Under section 192, a director can give the other directors standing notice of their material personal interest.  On giving standing notice, the directors would no longer be required to give notice each time their interests relate to company's affairs.

If notice is given to the other directors under section 191 or 192, then the Corporations Act permits the director of a proprietary company with a material personal interest to vote on matters that relate to that interest.  However, as this provision is a replaceable rule, it may be amended by the company's constitution.

Part 2J.3 – Financial Assistance to acquire shares

Part 2J.3 of the Corporations Act deals with a company providing financial assistance to a person to acquire shares in the company or a holding company, which persons are often related to the company or its directors.

Section 260A authorises a company to give financial assistance to a person provided that:

  • giving the assistance does not materially prejudice the interests of the company or its shareholders or the company's ability to pay its creditors;
  • the assistance is approved by the shareholders; or
  • the assistance is exempted.

In order to be approved by the shareholders, 75% of the votes on the matter must be in favour of providing financial assistance — with no votes being cast by the person obtaining the shares or their associates. 

Otherwise, some of the exemptions from section 260A include:

  • an exemption if the shares are party paid and subject to a lien;
  • a situation where the company enters into an agreement under which the person acquiring the shares may make payments for the shares; and
  • if the shares are issued under an approved employee share scheme.

Sections 588FB and 588FE – Uncommercial Transactions

Section 588FE sets out a number of circumstances in which a company's transactions may be voidable, such as when a company was insolvent and:

  • the transaction was uncommercial; or
  • a related entity of the company was party to it.

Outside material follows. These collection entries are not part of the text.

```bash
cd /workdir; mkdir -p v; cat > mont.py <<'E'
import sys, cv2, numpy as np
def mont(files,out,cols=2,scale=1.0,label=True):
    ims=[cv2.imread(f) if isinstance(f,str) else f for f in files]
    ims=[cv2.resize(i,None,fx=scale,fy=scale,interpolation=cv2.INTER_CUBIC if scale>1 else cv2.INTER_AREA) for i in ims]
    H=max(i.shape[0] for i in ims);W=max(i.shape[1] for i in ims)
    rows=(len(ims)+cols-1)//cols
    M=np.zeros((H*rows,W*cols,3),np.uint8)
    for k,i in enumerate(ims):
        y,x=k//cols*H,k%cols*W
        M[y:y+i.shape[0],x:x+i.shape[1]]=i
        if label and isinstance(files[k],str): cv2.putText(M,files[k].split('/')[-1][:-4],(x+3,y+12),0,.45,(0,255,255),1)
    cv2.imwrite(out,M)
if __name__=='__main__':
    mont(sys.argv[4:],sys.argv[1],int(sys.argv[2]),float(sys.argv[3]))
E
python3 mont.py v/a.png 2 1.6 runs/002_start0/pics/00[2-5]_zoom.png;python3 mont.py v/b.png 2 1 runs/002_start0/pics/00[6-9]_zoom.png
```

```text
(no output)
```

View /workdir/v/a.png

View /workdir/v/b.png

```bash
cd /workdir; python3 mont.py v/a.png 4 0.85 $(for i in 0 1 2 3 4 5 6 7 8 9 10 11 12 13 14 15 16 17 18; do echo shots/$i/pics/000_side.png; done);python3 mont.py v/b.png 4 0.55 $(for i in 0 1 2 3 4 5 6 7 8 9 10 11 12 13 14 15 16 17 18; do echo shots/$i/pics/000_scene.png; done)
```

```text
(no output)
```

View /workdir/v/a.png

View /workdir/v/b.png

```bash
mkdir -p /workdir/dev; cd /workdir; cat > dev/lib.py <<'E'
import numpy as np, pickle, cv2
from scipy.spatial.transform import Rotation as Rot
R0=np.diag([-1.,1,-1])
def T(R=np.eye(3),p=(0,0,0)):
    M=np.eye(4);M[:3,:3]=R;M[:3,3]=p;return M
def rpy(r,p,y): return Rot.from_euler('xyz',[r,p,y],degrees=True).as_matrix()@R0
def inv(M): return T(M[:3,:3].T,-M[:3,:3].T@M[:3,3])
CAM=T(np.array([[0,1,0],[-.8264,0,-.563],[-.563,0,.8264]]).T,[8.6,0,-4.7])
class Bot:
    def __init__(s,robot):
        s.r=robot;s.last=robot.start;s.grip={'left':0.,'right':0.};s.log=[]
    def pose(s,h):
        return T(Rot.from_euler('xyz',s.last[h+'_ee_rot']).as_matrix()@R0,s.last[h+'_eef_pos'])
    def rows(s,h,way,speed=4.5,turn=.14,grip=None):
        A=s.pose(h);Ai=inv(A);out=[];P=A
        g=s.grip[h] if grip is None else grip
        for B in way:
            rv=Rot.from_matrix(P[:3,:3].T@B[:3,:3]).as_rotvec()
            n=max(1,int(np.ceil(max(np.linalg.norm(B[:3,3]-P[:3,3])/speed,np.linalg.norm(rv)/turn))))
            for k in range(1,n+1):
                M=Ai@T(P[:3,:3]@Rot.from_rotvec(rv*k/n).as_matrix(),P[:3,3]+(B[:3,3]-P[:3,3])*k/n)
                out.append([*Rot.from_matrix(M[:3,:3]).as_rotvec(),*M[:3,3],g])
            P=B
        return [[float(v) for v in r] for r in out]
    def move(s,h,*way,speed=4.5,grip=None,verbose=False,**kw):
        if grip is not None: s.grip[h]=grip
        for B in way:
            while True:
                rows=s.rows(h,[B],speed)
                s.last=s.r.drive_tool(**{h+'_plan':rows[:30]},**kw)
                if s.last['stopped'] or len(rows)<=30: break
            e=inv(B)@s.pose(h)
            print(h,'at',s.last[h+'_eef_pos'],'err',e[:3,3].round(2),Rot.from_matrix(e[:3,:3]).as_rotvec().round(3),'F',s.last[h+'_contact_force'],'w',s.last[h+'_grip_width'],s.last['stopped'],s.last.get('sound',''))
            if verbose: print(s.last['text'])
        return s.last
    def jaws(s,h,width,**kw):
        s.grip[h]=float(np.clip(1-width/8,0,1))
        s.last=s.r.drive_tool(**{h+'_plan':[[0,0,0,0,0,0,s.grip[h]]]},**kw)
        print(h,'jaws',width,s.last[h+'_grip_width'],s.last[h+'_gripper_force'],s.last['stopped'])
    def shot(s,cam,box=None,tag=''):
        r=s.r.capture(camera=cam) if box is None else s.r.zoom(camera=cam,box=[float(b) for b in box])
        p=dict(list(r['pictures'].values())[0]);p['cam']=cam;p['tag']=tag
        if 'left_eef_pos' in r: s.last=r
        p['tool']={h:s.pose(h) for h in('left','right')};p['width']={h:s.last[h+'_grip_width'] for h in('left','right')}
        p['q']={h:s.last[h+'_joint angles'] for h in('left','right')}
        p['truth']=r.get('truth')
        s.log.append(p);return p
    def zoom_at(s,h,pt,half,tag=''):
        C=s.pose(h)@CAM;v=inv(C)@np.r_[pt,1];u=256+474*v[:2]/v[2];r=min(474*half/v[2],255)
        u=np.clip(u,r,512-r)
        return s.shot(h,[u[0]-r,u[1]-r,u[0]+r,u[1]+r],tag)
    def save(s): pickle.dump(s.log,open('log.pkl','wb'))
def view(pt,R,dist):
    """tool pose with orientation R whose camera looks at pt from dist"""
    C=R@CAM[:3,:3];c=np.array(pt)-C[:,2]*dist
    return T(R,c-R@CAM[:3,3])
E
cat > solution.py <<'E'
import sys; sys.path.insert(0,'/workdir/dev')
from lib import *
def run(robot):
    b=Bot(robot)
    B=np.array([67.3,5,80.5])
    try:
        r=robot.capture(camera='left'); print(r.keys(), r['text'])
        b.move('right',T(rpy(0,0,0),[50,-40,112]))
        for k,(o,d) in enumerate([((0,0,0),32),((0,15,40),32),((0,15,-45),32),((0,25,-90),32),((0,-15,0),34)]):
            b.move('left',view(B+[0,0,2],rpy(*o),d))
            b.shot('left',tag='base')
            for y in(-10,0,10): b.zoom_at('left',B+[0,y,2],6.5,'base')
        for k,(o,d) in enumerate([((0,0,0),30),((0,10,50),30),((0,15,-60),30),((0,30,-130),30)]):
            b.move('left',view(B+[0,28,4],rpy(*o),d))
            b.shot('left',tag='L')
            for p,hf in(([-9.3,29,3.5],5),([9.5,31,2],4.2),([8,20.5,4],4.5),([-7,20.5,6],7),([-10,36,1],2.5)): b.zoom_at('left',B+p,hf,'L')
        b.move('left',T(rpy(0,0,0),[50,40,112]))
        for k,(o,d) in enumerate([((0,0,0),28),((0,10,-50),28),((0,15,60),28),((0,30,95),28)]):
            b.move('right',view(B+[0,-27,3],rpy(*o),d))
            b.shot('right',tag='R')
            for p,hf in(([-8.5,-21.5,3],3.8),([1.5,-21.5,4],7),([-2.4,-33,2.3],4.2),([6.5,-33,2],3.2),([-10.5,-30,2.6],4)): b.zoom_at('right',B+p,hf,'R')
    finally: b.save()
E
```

An uncommercial transaction is a transaction that a reasonable person would not have entered into, having regard to:

  • the benefits to the company of entering into the transaction;
  • the detriment to the company of entering into the transaction;
  • the respective benefits to other parties to the transaction of entering into it; and
  • any other relevant matter.

As a result, a transaction which disadvantages a company, or favours a director or other related party, may be voidable under these provisions up to 4 years after it was entered into.